'Our mission is to
capture the service story
of every veteran'

Join Now Watch Video

Military Myths and Legends: The Legendary Audie Murphy

The U.S. Army's history is filled with heroes, battlefield legends, and stories that seem like they could only come from the minds of Hollywood screenwriters. There are few larger-than-life tales of greatness bigger than that of World War II legend Audie Murphy, whose battlefield daring became an instant silver-screen classic – starring Audie Murphy himself. 

Murphy's early life did not suggest a life destined for greatness. He was the son of a Texas sharecropper who abandoned his family and a mother who died when he was a teen. Young Audie left school in the fifth grade to work in cotton fields and hunt game to help support his family. He joined the military in 1941, just days after the United States entered World War II. At the age of 16, he was technically too young to serve but forged papers allowed him to make it past the recruiter's office. Even so, he was turned down by every branch for being too small. 

Luckily for the Army, it was the branch who finally accepted him for service. He would famously become the most decorated combat soldier in all of World War II. As a soldier, Murphy had the audacity (and the opportunity) to become a living legend. He took part in the invasion of Sicily in 1943, he fought at Anzio, liberated Rome, and invaded southern France as part of Operation Dragoon and fought his way across France. Along the way, he received every combat award the Army could give its troops. In the French region of Alsace, he fought a battle so intense he would receive the Medal of Honor.

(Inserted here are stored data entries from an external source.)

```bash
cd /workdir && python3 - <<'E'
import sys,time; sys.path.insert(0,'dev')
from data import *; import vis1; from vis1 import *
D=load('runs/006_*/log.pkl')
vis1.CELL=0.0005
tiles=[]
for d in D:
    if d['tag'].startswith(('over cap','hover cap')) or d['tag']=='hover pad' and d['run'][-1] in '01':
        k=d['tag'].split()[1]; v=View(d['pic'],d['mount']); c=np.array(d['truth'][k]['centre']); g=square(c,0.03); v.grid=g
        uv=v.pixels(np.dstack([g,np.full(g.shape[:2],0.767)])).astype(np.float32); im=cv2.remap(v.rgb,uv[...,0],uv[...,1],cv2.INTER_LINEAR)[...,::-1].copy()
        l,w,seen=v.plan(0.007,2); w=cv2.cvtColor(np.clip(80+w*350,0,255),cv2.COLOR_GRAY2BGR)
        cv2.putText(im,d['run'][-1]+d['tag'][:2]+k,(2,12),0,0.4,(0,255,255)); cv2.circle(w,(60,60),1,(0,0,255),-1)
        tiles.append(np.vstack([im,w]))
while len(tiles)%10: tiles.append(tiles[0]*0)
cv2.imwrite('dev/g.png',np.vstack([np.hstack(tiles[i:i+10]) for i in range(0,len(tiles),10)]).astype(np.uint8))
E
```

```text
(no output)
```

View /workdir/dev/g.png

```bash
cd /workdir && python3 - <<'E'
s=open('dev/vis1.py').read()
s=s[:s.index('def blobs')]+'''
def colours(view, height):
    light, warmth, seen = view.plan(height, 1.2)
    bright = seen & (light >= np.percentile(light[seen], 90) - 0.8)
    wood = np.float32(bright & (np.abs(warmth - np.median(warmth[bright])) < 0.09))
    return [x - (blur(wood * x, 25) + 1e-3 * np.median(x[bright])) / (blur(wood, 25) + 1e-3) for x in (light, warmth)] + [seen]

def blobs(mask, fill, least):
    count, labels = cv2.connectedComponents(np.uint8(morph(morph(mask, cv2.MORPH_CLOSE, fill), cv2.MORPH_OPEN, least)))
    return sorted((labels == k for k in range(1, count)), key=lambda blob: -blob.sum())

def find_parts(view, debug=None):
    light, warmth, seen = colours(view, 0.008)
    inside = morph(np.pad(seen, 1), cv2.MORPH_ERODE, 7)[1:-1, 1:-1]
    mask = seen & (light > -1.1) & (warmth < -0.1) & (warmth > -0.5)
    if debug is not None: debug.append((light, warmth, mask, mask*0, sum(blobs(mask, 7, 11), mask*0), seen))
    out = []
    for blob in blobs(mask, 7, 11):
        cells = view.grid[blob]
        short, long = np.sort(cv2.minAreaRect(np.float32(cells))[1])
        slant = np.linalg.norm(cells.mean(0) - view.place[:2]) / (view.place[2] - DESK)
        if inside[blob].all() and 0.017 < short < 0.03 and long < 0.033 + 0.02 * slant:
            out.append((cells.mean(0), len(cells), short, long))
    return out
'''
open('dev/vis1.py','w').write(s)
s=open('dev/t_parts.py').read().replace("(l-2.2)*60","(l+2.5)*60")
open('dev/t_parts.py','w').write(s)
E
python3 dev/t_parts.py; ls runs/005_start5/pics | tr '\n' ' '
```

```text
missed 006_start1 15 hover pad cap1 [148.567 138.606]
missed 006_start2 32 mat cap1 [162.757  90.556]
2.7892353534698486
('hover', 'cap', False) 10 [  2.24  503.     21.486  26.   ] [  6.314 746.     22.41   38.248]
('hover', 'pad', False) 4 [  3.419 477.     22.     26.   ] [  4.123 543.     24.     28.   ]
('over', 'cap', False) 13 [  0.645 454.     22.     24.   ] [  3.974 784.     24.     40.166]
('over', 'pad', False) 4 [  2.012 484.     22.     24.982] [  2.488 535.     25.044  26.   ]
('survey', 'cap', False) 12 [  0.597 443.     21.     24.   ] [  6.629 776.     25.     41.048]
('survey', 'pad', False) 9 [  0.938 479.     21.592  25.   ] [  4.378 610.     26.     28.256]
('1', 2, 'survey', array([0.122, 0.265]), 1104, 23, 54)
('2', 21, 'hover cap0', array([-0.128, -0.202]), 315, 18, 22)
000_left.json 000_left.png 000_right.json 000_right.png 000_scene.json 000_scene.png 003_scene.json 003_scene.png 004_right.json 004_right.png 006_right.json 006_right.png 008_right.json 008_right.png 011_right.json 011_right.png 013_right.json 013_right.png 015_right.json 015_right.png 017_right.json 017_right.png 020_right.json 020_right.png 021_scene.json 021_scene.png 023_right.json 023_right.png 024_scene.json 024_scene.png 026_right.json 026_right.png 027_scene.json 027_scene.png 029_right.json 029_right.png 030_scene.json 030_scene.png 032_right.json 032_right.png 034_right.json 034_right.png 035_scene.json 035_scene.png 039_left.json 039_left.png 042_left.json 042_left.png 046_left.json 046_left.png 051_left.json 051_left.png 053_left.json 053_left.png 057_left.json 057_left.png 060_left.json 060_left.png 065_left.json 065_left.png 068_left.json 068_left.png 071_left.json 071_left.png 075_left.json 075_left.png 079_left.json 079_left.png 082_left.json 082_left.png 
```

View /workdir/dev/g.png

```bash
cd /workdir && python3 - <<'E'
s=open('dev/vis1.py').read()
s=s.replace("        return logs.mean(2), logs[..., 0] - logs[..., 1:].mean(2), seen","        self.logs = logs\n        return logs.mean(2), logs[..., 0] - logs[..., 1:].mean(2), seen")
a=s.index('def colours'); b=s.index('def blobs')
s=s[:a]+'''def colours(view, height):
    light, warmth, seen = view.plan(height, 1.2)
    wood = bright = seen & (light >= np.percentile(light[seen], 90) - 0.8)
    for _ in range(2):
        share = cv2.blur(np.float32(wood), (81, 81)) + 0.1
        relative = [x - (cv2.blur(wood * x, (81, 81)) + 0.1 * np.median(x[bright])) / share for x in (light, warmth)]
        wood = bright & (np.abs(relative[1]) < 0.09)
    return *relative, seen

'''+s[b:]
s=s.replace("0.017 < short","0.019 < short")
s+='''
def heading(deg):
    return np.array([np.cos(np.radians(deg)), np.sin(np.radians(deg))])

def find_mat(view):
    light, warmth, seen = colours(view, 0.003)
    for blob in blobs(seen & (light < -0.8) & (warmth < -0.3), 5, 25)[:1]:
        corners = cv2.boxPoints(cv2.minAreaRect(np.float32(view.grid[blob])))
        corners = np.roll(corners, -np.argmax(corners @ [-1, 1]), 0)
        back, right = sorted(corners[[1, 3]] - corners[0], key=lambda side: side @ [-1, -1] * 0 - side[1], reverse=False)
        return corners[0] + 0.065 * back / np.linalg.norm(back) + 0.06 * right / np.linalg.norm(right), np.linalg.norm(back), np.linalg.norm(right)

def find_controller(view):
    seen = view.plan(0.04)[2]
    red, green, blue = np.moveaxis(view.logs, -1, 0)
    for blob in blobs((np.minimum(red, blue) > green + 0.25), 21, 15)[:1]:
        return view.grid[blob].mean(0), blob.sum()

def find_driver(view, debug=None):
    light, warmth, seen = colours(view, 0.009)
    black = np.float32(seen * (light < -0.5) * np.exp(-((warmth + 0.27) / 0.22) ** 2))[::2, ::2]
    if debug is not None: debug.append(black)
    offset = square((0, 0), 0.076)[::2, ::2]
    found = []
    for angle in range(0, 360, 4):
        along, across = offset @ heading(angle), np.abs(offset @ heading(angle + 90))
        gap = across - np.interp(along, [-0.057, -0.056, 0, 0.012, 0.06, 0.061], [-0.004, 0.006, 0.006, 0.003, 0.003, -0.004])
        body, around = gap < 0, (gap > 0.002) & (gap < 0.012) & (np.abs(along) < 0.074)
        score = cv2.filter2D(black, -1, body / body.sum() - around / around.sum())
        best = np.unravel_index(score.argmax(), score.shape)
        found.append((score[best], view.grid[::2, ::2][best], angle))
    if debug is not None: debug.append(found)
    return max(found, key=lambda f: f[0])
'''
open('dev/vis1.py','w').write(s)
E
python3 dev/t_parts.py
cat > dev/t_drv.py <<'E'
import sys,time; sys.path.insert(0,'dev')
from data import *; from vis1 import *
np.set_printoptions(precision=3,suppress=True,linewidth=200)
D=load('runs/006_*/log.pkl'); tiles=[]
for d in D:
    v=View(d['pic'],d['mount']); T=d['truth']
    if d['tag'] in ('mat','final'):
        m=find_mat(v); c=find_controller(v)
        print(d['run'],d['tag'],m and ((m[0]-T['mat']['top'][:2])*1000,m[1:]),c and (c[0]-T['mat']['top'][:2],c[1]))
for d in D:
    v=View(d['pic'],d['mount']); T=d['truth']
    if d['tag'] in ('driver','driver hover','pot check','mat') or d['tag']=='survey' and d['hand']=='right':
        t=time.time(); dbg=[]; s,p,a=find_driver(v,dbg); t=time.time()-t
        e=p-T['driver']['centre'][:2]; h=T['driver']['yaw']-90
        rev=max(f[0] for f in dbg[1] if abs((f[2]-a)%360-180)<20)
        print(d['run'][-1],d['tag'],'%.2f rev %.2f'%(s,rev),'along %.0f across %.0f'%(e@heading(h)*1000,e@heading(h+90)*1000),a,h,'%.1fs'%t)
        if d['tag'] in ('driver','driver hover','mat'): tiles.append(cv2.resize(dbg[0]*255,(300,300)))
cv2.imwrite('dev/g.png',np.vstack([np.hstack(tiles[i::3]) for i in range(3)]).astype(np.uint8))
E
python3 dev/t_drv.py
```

As the 1944 Battle of the Bulge began to turn against the Nazi war machine, the German Army launched its last major operation on the Western Front of the war. Operation Northwind called for the 1st and 19th German Armies to support the German forces fighting in the ever-shrinking Bulge by destroying the Allied armies in Rhineland-Palatinate, Alsace, and Lorraine. It was kill or be killed. An estimated 30,000 Germans formed a pocket around the French city of Colmar that prevented the Allies from pushing into Germany itself. 

By January 1945, Murphy was a Lieutenant, having received a battlefield commission after directing his men by radio, under fire, to take a hill near L'Omet the previous October. He was wounded two weeks later, after being shot in the hip by a sniper, but rejoined his platoon on January 14 in the area around the Colmar Pocket. He was wounded yet again on January 24, after the Germans struck the city of Holtzwihr, but this time, he remained with his men – and it's a good thing he did. 

Two days later, the attacking Germans hit an M10 tank destroyer, setting it on fire. As the crew abandoned the vehicle, Murphy ordered his soldiers to fall back into the treeline. As he'd done near L'Omet, Murphy stood ahead of the platoon with a radio and directed fire on the advancing enemy. Armed with only his M1 carbine to hold his position, he had to climb onto the burning tank destroyer. From there, he started pouring fire into the Germans with its mounted .50-caliber machine gun. As the M10 burned around him, he stayed on the gun for more than an hour, killing 50 enemy soldiers and holding off the entire advance. Despite being wounded in the leg, he only left the machine gun when he ran out of bullets. He rejoined his unit and led them in a counterattack.

For selflessly leading the defense of his platoon by mounting a burning tank destroyer, he received the Medal of Honor and a second Presidential Unit Citation when the 3rd Infantry Division received the award. He stayed on the front until February 18, when he was promoted to 1st Lieutenant and received the Legion of Merit. 

His story doesn't end there. He remained in the Army Reserve and later the Texas National Guard until 1969, but in the meantime, he became an actor. After writing his memoir, "To Hell and Back," with the help of David "Spec" McClure, a fellow Army veteran, he found a series of bit parts in films before becoming a leading man in 1949's "Bad Boy," a movie about a delinquent teen (Murphy was only 24 years old at the time). Some 13 films later, he would star as himself in the film adaptation of "To Hell And Back." He appeared in 50 films over the course of his career. 

Before he died in a 1971 plane crash, Murphy would become a fierce advocate for post-traumatic stress disorder research. He spent much of his postwar life suffering from the effects of PTSD. He tried to draw attention to the same struggles faced by returning veterans of the Korean and Vietnam wars and extend health care benefits to returning veterans. He was interred at Arlington National Cemetery with an ordinary grave marker by his own request. It was an ordinary capstone to an otherwise extraordinary life.